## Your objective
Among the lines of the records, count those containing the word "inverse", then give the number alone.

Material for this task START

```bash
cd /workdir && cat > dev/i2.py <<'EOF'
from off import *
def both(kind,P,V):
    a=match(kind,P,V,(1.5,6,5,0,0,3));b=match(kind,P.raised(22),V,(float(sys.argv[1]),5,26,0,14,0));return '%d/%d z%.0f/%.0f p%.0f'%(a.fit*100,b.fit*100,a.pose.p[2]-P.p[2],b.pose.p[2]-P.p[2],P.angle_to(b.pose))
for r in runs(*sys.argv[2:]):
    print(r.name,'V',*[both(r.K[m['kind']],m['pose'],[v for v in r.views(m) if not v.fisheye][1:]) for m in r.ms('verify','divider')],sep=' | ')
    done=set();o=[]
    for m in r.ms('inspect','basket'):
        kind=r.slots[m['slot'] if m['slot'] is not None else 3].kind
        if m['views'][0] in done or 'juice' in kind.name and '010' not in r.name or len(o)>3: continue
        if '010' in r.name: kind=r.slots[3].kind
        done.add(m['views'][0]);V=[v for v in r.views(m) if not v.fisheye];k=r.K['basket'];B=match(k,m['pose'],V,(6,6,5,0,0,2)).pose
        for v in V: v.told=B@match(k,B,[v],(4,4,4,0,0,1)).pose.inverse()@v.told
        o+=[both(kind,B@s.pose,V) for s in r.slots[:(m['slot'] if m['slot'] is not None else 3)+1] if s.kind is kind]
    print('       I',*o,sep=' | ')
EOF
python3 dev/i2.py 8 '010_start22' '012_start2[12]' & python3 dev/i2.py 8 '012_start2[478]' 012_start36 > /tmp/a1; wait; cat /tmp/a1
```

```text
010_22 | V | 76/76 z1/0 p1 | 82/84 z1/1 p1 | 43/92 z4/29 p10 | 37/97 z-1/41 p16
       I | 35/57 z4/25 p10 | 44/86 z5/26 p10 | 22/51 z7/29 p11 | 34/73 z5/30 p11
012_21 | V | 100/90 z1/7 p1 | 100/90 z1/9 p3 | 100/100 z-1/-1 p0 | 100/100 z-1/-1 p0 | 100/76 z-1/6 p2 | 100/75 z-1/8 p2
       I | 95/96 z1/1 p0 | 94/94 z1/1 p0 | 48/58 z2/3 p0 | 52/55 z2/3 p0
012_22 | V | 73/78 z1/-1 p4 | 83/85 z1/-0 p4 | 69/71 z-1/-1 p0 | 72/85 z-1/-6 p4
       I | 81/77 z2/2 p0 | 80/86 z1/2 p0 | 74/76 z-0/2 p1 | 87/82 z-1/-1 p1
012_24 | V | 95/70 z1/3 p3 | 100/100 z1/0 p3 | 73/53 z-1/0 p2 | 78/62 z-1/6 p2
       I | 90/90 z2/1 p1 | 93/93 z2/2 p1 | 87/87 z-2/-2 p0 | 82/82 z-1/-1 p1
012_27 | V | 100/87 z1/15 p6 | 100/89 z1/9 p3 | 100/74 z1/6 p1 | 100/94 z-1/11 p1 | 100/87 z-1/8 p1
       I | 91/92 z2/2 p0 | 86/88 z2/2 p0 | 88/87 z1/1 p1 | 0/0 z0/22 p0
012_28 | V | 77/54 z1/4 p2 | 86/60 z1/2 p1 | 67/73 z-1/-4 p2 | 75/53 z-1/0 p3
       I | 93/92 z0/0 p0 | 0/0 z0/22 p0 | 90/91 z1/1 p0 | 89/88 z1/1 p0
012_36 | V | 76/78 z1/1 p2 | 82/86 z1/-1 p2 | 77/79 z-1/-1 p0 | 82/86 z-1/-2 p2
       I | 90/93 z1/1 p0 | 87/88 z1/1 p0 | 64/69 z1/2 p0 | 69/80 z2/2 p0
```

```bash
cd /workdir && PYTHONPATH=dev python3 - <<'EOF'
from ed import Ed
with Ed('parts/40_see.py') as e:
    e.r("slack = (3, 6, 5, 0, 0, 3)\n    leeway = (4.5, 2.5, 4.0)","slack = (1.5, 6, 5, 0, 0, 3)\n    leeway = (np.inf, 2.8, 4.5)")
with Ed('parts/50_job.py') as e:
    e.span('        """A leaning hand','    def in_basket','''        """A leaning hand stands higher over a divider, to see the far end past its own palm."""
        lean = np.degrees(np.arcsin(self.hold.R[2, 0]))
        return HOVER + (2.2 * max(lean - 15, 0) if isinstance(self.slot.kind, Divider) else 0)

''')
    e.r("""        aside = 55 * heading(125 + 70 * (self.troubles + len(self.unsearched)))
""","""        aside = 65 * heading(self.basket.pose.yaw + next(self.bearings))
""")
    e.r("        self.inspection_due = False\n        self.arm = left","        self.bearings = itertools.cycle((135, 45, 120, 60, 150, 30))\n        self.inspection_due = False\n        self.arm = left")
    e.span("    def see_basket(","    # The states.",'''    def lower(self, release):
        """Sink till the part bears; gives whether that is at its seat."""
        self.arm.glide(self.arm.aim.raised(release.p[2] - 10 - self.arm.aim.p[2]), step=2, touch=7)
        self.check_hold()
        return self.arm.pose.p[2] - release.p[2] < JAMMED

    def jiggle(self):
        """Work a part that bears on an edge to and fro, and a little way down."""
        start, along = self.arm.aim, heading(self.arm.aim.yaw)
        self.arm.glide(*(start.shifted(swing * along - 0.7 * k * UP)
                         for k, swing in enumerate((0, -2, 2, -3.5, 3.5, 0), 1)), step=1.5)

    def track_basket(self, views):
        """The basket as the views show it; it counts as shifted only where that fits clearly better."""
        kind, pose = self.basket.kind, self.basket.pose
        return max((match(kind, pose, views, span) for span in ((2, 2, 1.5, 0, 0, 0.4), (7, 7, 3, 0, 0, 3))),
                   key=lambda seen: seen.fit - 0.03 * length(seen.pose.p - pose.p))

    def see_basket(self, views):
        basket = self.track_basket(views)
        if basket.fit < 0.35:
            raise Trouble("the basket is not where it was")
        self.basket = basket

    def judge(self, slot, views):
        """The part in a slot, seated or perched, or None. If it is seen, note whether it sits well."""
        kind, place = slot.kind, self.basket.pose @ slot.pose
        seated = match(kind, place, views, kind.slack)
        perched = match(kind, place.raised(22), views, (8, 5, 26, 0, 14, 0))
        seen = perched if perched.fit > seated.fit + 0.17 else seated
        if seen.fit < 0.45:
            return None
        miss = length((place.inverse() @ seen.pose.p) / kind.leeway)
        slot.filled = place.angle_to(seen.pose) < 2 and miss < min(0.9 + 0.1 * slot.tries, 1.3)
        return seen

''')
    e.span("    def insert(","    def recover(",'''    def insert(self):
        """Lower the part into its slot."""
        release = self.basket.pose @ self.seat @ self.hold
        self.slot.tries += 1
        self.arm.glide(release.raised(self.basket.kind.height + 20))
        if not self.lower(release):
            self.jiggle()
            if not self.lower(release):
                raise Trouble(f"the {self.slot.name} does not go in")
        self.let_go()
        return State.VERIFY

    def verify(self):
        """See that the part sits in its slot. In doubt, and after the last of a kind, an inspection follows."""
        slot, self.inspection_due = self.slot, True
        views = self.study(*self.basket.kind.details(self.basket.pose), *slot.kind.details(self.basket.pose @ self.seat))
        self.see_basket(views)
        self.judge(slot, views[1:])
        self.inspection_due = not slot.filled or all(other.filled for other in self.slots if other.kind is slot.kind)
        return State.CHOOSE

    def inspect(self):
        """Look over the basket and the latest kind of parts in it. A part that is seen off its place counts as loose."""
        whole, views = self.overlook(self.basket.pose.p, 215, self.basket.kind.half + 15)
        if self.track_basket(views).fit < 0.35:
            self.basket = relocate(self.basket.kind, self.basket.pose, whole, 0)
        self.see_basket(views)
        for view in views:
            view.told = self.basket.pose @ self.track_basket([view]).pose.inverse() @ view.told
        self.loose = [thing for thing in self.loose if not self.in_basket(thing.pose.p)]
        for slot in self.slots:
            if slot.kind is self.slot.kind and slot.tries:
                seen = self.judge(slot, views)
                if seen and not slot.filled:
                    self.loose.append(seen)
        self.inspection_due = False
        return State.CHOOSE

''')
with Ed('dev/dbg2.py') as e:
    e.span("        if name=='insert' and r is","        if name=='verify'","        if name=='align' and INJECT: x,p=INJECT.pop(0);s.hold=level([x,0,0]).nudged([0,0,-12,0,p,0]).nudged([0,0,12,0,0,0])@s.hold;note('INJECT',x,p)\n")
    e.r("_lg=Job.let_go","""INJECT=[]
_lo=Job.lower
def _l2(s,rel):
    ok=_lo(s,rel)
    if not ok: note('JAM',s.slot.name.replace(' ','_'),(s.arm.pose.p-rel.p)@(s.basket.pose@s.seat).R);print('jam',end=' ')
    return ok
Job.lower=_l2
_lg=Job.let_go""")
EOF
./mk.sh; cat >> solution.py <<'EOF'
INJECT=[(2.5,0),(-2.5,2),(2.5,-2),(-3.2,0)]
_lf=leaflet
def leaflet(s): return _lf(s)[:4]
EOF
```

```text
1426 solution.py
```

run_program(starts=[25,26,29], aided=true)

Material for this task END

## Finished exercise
3